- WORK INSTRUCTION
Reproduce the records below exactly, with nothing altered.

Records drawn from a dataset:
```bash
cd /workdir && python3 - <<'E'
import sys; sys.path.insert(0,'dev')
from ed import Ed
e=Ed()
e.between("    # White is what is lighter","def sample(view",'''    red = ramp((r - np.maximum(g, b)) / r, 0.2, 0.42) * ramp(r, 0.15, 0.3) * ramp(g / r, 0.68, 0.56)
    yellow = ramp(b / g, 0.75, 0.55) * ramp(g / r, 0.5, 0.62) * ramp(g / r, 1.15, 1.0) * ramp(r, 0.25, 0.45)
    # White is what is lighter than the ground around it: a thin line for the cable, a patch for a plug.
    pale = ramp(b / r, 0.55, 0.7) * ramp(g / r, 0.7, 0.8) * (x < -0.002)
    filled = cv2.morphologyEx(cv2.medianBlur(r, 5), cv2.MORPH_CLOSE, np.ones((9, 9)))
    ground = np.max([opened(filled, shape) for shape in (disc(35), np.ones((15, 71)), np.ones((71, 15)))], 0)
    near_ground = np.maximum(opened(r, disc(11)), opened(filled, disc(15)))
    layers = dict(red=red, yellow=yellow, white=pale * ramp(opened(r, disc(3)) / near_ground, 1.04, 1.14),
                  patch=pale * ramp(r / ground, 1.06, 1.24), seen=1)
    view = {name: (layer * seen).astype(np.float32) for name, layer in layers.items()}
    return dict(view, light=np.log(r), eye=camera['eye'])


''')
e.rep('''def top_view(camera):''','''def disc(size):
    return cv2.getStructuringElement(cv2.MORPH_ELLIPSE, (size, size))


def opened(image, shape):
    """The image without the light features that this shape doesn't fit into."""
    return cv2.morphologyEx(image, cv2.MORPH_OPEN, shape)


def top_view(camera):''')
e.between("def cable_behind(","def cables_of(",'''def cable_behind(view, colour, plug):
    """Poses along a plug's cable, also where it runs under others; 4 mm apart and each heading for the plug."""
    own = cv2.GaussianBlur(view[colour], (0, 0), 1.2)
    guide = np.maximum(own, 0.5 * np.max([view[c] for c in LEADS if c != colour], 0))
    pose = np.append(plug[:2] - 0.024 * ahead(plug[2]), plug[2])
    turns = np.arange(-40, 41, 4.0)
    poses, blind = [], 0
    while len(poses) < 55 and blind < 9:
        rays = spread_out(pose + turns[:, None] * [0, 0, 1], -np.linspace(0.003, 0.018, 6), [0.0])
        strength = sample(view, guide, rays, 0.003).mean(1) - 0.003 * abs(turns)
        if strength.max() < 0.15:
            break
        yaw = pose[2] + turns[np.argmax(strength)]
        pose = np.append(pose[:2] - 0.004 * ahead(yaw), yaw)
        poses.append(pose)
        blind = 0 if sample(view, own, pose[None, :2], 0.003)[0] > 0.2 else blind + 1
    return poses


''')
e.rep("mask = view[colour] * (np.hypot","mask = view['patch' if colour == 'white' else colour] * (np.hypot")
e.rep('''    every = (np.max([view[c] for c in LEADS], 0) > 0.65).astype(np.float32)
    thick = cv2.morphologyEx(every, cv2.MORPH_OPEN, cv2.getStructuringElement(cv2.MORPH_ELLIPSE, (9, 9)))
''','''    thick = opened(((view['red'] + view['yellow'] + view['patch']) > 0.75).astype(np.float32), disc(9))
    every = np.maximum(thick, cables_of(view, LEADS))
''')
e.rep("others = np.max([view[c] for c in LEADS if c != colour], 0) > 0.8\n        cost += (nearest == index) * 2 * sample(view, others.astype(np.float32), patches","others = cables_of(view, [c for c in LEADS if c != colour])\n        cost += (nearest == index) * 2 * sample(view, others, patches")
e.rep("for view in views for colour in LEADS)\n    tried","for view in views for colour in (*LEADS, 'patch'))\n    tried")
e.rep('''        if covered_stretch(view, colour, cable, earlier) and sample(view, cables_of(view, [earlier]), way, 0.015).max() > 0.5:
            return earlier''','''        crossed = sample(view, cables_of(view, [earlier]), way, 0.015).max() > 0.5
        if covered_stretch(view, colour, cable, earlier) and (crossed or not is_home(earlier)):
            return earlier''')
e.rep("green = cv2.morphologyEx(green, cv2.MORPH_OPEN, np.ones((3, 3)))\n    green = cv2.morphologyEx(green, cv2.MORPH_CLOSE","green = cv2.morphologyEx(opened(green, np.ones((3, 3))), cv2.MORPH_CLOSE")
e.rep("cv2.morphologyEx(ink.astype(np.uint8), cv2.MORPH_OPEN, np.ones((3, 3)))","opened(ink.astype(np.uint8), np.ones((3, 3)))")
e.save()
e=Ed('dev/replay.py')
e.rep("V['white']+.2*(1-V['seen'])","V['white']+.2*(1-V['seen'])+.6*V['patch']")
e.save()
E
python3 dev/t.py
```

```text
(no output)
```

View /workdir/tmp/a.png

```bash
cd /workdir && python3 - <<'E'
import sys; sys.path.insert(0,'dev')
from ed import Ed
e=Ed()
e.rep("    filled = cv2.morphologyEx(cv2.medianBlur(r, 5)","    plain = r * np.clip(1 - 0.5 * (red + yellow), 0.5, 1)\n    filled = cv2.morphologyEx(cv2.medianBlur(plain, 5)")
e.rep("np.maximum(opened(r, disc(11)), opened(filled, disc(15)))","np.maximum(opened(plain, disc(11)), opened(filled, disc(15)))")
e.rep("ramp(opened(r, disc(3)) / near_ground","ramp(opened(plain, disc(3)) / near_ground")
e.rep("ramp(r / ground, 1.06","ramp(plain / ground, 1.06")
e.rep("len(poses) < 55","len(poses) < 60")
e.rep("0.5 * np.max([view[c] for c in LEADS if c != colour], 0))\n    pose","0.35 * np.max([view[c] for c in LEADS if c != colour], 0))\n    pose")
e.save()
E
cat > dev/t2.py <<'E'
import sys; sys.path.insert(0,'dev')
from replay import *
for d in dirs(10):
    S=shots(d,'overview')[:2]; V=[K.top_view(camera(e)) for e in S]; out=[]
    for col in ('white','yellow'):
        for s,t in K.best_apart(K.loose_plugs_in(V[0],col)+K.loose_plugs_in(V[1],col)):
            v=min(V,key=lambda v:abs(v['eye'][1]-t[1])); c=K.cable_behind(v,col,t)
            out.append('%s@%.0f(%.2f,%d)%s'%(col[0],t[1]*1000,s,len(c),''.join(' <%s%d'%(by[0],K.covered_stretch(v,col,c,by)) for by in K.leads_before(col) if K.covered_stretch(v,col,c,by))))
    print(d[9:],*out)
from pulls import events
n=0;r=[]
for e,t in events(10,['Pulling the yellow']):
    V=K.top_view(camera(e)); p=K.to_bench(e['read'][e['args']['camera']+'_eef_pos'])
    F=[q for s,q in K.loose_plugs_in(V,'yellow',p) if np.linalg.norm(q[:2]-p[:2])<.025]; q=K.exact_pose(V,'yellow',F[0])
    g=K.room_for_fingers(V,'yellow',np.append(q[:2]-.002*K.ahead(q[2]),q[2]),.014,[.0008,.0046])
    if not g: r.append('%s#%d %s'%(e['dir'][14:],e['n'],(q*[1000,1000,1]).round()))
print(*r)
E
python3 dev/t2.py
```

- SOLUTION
```bash
cd /workdir && python3 - <<'E'
import sys; sys.path.insert(0,'dev')
from ed import Ed
e=Ed()
e.between("    # White is what is lighter","def sample(view",'''    red = ramp((r - np.maximum(g, b)) / r, 0.2, 0.42) * ramp(r, 0.15, 0.3) * ramp(g / r, 0.68, 0.56)
    yellow = ramp(b / g, 0.75, 0.55) * ramp(g / r, 0.5, 0.62) * ramp(g / r, 1.15, 1.0) * ramp(r, 0.25, 0.45)
    # White is what is lighter than the ground around it: a thin line for the cable, a patch for a plug.
    pale = ramp(b / r, 0.55, 0.7) * ramp(g / r, 0.7, 0.8) * (x < -0.002)
    filled = cv2.morphologyEx(cv2.medianBlur(r, 5), cv2.MORPH_CLOSE, np.ones((9, 9)))
    ground = np.max([opened(filled, shape) for shape in (disc(35), np.ones((15, 71)), np.ones((71, 15)))], 0)
    near_ground = np.maximum(opened(r, disc(11)), opened(filled, disc(15)))
    layers = dict(red=red, yellow=yellow, white=pale * ramp(opened(r, disc(3)) / near_ground, 1.04, 1.14),
                  patch=pale * ramp(r / ground, 1.06, 1.24), seen=1)
    view = {name: (layer * seen).astype(np.float32) for name, layer in layers.items()}
    return dict(view, light=np.log(r), eye=camera['eye'])


''')
e.rep('''def top_view(camera):''','''def disc(size):
    return cv2.getStructuringElement(cv2.MORPH_ELLIPSE, (size, size))


def opened(image, shape):
    """The image without the light features that this shape doesn't fit into."""
    return cv2.morphologyEx(image, cv2.MORPH_OPEN, shape)


def top_view(camera):''')
e.between("def cable_behind(","def cables_of(",'''def cable_behind(view, colour, plug):
    """Poses along a plug's cable, also where it runs under others; 4 mm apart and each heading for the plug."""
    own = cv2.GaussianBlur(view[colour], (0, 0), 1.2)
    guide = np.maximum(own, 0.5 * np.max([view[c] for c in LEADS if c != colour], 0))
    pose = np.append(plug[:2] - 0.024 * ahead(plug[2]), plug[2])
    turns = np.arange(-40, 41, 4.0)
    poses, blind = [], 0
    while len(poses) < 55 and blind < 9:
        rays = spread_out(pose + turns[:, None] * [0, 0, 1], -np.linspace(0.003, 0.018, 6), [0.0])
        strength = sample(view, guide, rays, 0.003).mean(1) - 0.003 * abs(turns)
        if strength.max() < 0.15:
            break
        yaw = pose[2] + turns[np.argmax(strength)]
        pose = np.append(pose[:2] - 0.004 * ahead(yaw), yaw)
        poses.append(pose)
        blind = 0 if sample(view, own, pose[None, :2], 0.003)[0] > 0.2 else blind + 1
    return poses


''')
e.rep("mask = view[colour] * (np.hypot","mask = view['patch' if colour == 'white' else colour] * (np.hypot")
e.rep('''    every = (np.max([view[c] for c in LEADS], 0) > 0.65).astype(np.float32)
    thick = cv2.morphologyEx(every, cv2.MORPH_OPEN, cv2.getStructuringElement(cv2.MORPH_ELLIPSE, (9, 9)))
''','''    thick = opened(((view['red'] + view['yellow'] + view['patch']) > 0.75).astype(np.float32), disc(9))
    every = np.maximum(thick, cables_of(view, LEADS))
''')
e.rep("others = np.max([view[c] for c in LEADS if c != colour], 0) > 0.8\n        cost += (nearest == index) * 2 * sample(view, others.astype(np.float32), patches","others = cables_of(view, [c for c in LEADS if c != colour])\n        cost += (nearest == index) * 2 * sample(view, others, patches")
e.rep("for view in views for colour in LEADS)\n    tried","for view in views for colour in (*LEADS, 'patch'))\n    tried")
e.rep('''        if covered_stretch(view, colour, cable, earlier) and sample(view, cables_of(view, [earlier]), way, 0.015).max() > 0.5:
            return earlier''','''        crossed = sample(view, cables_of(view, [earlier]), way, 0.015).max() > 0.5
        if covered_stretch(view, colour, cable, earlier) and (crossed or not is_home(earlier)):
            return earlier''')
e.rep("green = cv2.morphologyEx(green, cv2.MORPH_OPEN, np.ones((3, 3)))\n    green = cv2.morphologyEx(green, cv2.MORPH_CLOSE","green = cv2.morphologyEx(opened(green, np.ones((3, 3))), cv2.MORPH_CLOSE")
e.rep("cv2.morphologyEx(ink.astype(np.uint8), cv2.MORPH_OPEN, np.ones((3, 3)))","opened(ink.astype(np.uint8), np.ones((3, 3)))")
e.save()
e=Ed('dev/replay.py')
e.rep("V['white']+.2*(1-V['seen'])","V['white']+.2*(1-V['seen'])+.6*V['patch']")
e.save()
E
python3 dev/t.py
```

```text
(no output)
```

View /workdir/tmp/a.png

```bash
cd /workdir && python3 - <<'E'
import sys; sys.path.insert(0,'dev')
from ed import Ed
e=Ed()
e.rep("    filled = cv2.morphologyEx(cv2.medianBlur(r, 5)","    plain = r * np.clip(1 - 0.5 * (red + yellow), 0.5, 1)\n    filled = cv2.morphologyEx(cv2.medianBlur(plain, 5)")
e.rep("np.maximum(opened(r, disc(11)), opened(filled, disc(15)))","np.maximum(opened(plain, disc(11)), opened(filled, disc(15)))")
e.rep("ramp(opened(r, disc(3)) / near_ground","ramp(opened(plain, disc(3)) / near_ground")
e.rep("ramp(r / ground, 1.06","ramp(plain / ground, 1.06")
e.rep("len(poses) < 55","len(poses) < 60")
e.rep("0.5 * np.max([view[c] for c in LEADS if c != colour], 0))\n    pose","0.35 * np.max([view[c] for c in LEADS if c != colour], 0))\n    pose")
e.save()
E
cat > dev/t2.py <<'E'
import sys; sys.path.insert(0,'dev')
from replay import *
for d in dirs(10):
    S=shots(d,'overview')[:2]; V=[K.top_view(camera(e)) for e in S]; out=[]
    for col in ('white','yellow'):
        for s,t in K.best_apart(K.loose_plugs_in(V[0],col)+K.loose_plugs_in(V[1],col)):
            v=min(V,key=lambda v:abs(v['eye'][1]-t[1])); c=K.cable_behind(v,col,t)
            out.append('%s@%.0f(%.2f,%d)%s'%(col[0],t[1]*1000,s,len(c),''.join(' <%s%d'%(by[0],K.covered_stretch(v,col,c,by)) for by in K.leads_before(col) if K.covered_stretch(v,col,c,by))))
    print(d[9:],*out)
from pulls import events
n=0;r=[]
for e,t in events(10,['Pulling the yellow']):
    V=K.top_view(camera(e)); p=K.to_bench(e['read'][e['args']['camera']+'_eef_pos'])
    F=[q for s,q in K.loose_plugs_in(V,'yellow',p) if np.linalg.norm(q[:2]-p[:2])<.025]; q=K.exact_pose(V,'yellow',F[0])
    g=K.room_for_fingers(V,'yellow',np.append(q[:2]-.002*K.ahead(q[2]),q[2]),.014,[.0008,.0046])
    if not g: r.append('%s#%d %s'%(e['dir'][14:],e['n'],(q*[1000,1000,1]).round()))
print(*r)
E
python3 dev/t2.py
```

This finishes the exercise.